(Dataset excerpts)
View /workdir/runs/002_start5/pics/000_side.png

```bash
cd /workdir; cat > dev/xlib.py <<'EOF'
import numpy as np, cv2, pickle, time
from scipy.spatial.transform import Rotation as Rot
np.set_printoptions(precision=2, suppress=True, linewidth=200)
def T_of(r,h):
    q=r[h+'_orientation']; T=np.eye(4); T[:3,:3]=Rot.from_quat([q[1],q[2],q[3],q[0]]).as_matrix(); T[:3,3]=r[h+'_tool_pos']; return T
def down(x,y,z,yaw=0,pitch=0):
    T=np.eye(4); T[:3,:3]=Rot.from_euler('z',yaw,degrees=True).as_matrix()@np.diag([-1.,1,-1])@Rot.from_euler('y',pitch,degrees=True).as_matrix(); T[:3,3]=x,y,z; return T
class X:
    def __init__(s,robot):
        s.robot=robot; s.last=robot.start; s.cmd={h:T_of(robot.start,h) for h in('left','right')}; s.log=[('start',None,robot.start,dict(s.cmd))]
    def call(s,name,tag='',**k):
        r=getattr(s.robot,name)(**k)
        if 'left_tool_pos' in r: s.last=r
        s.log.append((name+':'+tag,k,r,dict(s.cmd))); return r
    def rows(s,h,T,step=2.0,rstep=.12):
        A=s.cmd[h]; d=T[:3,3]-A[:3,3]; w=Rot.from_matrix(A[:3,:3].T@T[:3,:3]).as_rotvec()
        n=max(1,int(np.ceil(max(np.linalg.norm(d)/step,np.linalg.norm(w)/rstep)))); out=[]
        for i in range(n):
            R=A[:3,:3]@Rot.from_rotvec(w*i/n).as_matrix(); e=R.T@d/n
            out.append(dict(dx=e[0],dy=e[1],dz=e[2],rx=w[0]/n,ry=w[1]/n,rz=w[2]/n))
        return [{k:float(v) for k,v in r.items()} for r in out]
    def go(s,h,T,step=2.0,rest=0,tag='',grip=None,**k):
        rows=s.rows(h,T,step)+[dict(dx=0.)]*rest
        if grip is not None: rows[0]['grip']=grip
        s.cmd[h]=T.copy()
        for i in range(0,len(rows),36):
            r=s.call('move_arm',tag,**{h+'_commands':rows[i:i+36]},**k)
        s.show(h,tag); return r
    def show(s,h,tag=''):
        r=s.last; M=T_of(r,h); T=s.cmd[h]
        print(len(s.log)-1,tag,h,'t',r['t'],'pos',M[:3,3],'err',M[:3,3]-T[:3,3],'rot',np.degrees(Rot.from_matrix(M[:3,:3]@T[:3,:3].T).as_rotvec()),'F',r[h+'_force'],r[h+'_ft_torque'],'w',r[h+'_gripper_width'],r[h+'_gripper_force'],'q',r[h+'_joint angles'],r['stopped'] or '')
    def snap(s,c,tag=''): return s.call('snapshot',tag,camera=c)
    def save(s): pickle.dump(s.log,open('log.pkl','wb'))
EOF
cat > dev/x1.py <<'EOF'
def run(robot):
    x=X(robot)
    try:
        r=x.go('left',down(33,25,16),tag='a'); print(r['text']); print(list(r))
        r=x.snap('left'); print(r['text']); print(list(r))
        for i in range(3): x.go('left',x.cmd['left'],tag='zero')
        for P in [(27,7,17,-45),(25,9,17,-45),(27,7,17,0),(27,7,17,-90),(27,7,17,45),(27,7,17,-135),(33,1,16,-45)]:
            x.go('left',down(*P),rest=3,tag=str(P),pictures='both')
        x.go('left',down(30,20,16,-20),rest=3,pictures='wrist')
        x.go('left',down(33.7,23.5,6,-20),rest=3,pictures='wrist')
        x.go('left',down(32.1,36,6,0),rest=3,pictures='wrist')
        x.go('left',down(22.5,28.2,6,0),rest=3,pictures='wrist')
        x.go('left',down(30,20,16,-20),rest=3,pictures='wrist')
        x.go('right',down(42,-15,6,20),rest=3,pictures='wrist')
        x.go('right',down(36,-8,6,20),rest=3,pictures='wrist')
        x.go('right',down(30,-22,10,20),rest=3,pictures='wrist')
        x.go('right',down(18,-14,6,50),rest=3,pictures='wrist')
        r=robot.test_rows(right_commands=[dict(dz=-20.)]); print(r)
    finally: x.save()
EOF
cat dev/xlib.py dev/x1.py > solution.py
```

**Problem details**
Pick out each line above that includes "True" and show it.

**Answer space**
np.set_printoptions(precision=2, suppress=True, linewidth=200)
    T=np.eye(4); T[:3,:3]=Rot.from_euler('z',yaw,degrees=True).as_matrix()@np.diag([-1.,1,-1])@Rot.from_euler('y',pitch,degrees=True).as_matrix(); T[:3,3]=x,y,z; return T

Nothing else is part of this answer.